If Republicans take over both houses of Congress this fall, some observers have said, it’s an opportunity for the GOP to “show they can govern,” and GOP leaders like Sen. John Cornyn insist that Republicans will be “responsible adults” if they win.
But it’s not up to GOP leadership. It’s up to the Apocalypse Caucus.
Since the GOP takeover of the House in 2010, the pattern has become depressingly familiar: policy after policy getting dragged to the right, totally unnecessary crises and last-minute near-crises, performative belligerence as an end in itself, all driven by a large and increasingly powerful right fringe in the U.S. House.
Sahil Kapur’s in-depth profile of Rep. Steve King, one of the loudest voices of this fringe, shows how the hard right wields power over the Republican Party. King intentionally inflates the temperature on his signature issue, immigration, taking a hardline position and forcing other Republicans to meet him there. It reflects the worst instincts of conservative base voters and magnifies them. This funhouse-mirror version of conservatism, loud and angry, becomes the new standard that primary voters demand.
When 2015 rolls around, Steve King is going to have a lot more company. As the Republican House majority looks to add seats, both the House and the GOP caucus will shift rightward. The self-parodying display of conservatism required in red-district primary contests has resulted in a striking new crop of future members for the Apocalypse Caucus, reports Jonathan Weisman:
in at least a dozen safe or largely safe Republican House districts where more mild-mannered Republicans are exiting, their likely replacements will pull the party to the right, a move likely to increase division in an already polarized Congress.
The new class of Republicans will join an already-large faction of extreme conservatives in the House, representing districts that are out of step with the rest of the country. Reporting on the members who drove last year’s government shutdown, Ryan Lizza notes that:
The ability of eighty members of the House of Representatives to push the Republican Party into a strategic course that is condemned by the party’s top strategists is a historical oddity….these eighty members represent an America where the population is getting whiter, where there are few major cities, where Obama lost the last election in a landslide, and where the Republican Party is becoming more dominant and more popular. Meanwhile, in national politics, each of these trends is actually reversed.
Why does the hard right edge of the GOP have such sway over national politics? Because Speaker John Boehner depends on them. He needs their votes to hold on to the gavel, and he needs to craft legislation to appeal to enough of them so he doesn’t need to rely on Democratic votes to pass bills. The Apocalypse Caucus sets the agenda.
The right wing of the GOP is energized by a wide network of donors, activist groups and — especially — media outlets, in which conservative politicians compete for attention, votes and dollars by trying to out-right-wing each other. There’s essentially no such thing as a Republican moderate any more, since in order to get to November, any Republican needs to get through this gauntlet.
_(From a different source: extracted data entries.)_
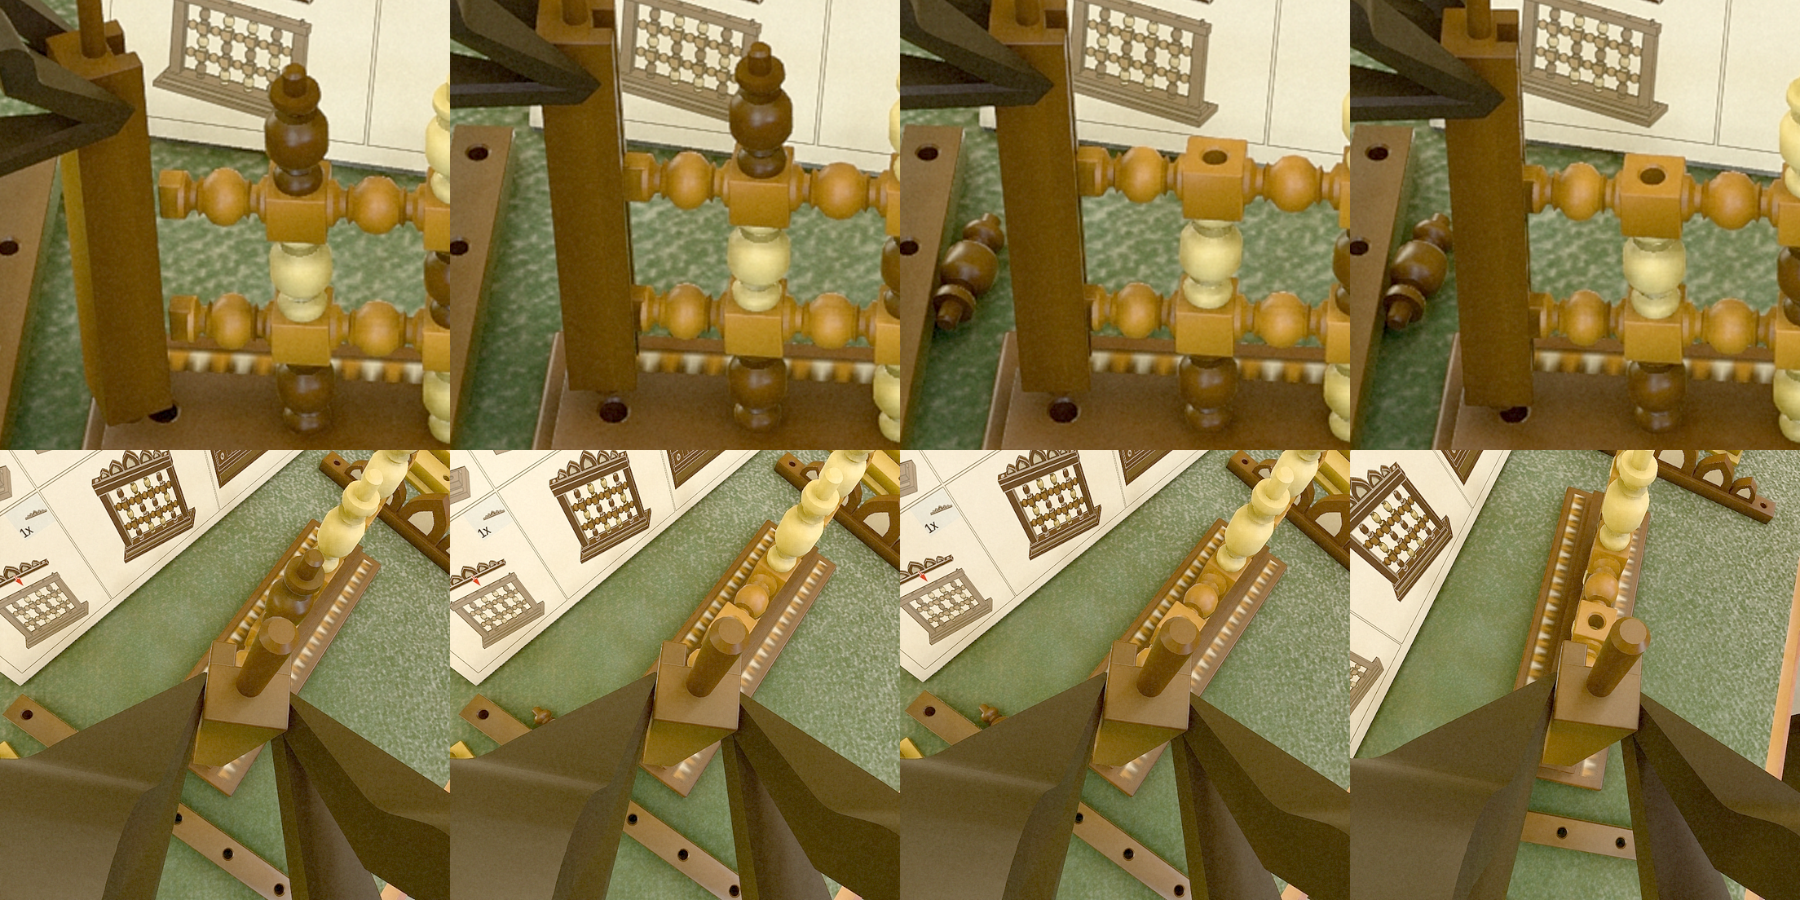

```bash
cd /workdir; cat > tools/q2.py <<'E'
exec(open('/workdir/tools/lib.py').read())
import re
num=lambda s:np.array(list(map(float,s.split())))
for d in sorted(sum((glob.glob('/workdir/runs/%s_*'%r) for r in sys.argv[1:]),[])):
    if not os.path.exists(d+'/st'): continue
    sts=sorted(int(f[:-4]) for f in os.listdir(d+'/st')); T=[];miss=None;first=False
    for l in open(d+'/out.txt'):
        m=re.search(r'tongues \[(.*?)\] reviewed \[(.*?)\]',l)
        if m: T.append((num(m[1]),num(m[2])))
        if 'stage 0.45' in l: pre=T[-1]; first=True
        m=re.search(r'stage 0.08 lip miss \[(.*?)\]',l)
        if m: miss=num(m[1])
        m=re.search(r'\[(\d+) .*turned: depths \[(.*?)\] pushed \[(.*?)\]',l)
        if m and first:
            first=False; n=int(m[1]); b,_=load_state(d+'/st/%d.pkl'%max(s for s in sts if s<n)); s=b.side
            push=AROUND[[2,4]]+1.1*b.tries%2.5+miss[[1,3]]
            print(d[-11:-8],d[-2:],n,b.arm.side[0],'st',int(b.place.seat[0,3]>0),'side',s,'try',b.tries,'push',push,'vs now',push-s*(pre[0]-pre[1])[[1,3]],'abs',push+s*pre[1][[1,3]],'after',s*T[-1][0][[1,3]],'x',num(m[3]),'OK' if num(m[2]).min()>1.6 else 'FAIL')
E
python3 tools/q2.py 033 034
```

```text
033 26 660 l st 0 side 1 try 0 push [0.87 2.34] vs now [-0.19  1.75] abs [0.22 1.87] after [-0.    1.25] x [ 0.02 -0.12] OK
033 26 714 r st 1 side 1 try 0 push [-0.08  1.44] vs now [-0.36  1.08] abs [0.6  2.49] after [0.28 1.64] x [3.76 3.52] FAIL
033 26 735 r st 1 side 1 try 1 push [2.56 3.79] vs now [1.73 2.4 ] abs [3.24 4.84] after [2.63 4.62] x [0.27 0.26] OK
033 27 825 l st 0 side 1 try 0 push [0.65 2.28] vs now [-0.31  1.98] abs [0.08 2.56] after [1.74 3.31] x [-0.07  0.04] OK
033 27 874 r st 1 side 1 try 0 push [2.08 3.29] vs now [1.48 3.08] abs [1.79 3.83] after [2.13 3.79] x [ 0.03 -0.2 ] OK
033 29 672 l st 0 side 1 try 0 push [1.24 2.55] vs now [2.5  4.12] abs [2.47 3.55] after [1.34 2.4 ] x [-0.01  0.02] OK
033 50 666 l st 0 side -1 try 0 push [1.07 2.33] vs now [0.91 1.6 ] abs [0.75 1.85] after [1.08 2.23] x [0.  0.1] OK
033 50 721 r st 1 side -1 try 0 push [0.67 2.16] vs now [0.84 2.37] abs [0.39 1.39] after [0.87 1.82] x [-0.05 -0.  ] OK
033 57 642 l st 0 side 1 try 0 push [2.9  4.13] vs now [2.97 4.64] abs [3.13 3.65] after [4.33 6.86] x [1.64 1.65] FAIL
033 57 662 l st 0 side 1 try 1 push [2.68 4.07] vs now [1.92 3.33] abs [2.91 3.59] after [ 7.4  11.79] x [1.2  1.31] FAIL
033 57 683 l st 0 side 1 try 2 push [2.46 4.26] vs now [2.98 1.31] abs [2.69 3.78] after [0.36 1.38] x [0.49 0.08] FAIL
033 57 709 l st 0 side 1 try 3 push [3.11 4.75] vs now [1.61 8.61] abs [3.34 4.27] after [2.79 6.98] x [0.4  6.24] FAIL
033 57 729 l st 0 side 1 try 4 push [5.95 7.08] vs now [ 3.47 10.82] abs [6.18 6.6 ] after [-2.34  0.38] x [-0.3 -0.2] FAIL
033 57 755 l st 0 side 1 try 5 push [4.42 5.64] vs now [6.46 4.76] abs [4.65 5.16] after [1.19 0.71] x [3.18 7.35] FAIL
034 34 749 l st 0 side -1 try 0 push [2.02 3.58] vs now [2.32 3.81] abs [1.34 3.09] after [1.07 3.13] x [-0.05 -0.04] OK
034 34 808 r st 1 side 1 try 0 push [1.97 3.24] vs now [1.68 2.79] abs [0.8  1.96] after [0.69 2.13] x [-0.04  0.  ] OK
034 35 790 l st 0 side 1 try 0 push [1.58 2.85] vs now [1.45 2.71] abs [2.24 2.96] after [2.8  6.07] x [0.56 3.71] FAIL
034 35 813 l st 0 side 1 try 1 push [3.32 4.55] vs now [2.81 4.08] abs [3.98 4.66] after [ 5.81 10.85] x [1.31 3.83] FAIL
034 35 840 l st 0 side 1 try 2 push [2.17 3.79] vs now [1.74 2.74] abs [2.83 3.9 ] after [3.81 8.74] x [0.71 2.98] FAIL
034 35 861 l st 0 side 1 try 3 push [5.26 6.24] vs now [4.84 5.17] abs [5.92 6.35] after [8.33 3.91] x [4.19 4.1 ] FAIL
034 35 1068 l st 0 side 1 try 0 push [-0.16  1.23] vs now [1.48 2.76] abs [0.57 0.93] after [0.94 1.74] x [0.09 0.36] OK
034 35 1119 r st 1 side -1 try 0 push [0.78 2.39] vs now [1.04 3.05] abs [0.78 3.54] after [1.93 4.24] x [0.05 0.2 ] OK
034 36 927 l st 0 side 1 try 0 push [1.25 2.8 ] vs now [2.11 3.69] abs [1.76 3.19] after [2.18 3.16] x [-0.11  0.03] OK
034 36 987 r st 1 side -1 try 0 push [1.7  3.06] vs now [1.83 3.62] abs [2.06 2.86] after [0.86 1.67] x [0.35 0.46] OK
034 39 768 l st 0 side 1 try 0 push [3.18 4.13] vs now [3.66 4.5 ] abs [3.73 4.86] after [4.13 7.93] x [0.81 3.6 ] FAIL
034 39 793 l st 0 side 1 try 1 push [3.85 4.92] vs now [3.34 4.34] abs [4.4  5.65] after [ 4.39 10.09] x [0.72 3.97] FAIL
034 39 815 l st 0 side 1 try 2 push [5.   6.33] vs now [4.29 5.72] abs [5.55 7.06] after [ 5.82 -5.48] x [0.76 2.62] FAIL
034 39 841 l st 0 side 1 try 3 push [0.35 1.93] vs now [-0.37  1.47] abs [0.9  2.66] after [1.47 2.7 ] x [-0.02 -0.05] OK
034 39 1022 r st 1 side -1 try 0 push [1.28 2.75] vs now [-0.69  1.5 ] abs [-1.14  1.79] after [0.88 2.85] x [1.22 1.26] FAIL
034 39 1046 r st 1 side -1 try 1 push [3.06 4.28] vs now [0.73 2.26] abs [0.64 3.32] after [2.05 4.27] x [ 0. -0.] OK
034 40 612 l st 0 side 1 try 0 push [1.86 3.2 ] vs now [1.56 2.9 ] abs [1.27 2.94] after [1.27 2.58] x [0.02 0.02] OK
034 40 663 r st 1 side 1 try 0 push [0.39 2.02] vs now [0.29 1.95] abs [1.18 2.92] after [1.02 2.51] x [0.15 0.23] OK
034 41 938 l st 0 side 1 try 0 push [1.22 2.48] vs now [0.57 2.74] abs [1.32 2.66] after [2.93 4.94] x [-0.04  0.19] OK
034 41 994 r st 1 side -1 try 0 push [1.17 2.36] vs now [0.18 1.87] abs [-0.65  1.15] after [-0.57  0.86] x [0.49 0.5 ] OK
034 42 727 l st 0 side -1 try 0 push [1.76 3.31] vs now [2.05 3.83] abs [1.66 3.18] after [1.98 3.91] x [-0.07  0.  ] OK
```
Ed Kilgore notes how this dynamic led to the famous “47 percent” video that damaged Mitt Romney in 2012:
“My mistake was that I was speaking in a way that reflected back to the man,” Romney said. “If I had been able to see the camera, I would have remembered that I was talking to the whole world, not just the man.”
Throughout the primaries he was always in effect talking to some angry if not entirely coherent Republican voter or donor or media opinion-leader, and trying to “reflect back” to their POV, which Mitt did not entirely share but had to take very, very seriously. It’s an almost impossible habit to break, and at a crucial moment, he couldn’t.
The Apocalypse Caucus of the House, though, aren’t just panderers like Romney. They’re true believers.
And over the weekend, the true believers bestowed a crown on one of their favorite leaders. For the second time, Sen. Ted Cruz topped the straw poll at the Values Voter Summit.
Cruz, who helped to organize the House’s Apocalypse Caucus to shut down the government last year, would have an even bigger influence if Republicans took over the Senate. Just as Steve King and his allies hold the margin of victory in Boehner’s House, Cruz would be in a position to command a Republican Senate, holding the leash on ostensible “mainstream” Republican leaders like his home-state colleague. In this hypothetical but painfully-plausible majority, he’d be joined by new Senators who came up through the right-wing primary process and, in many cases, through the Apocalypse Caucus-driven House.
With Cruz aiming his sights at a 2016 presidential run, one where money, public attention and volunteer support will be looking for the rightmost candidate, he’ll have a strong incentive to play a role in the Senate like the one Steve King plays in the House today. (And the road to a 2016 Republican nomination, of course, runs through Iowa, Steve King’s home base.)
What does a Republican-controlled Congress look like in 2015? If you ask John Cornyn, it looks like responsible adults governing. But of course, you shouldn’t listen to John Cornyn. A Republican Congress looks like Steve King and Ted Cruz: belligerent, loud and willing to smash. It looks like the Apocalypse Caucus.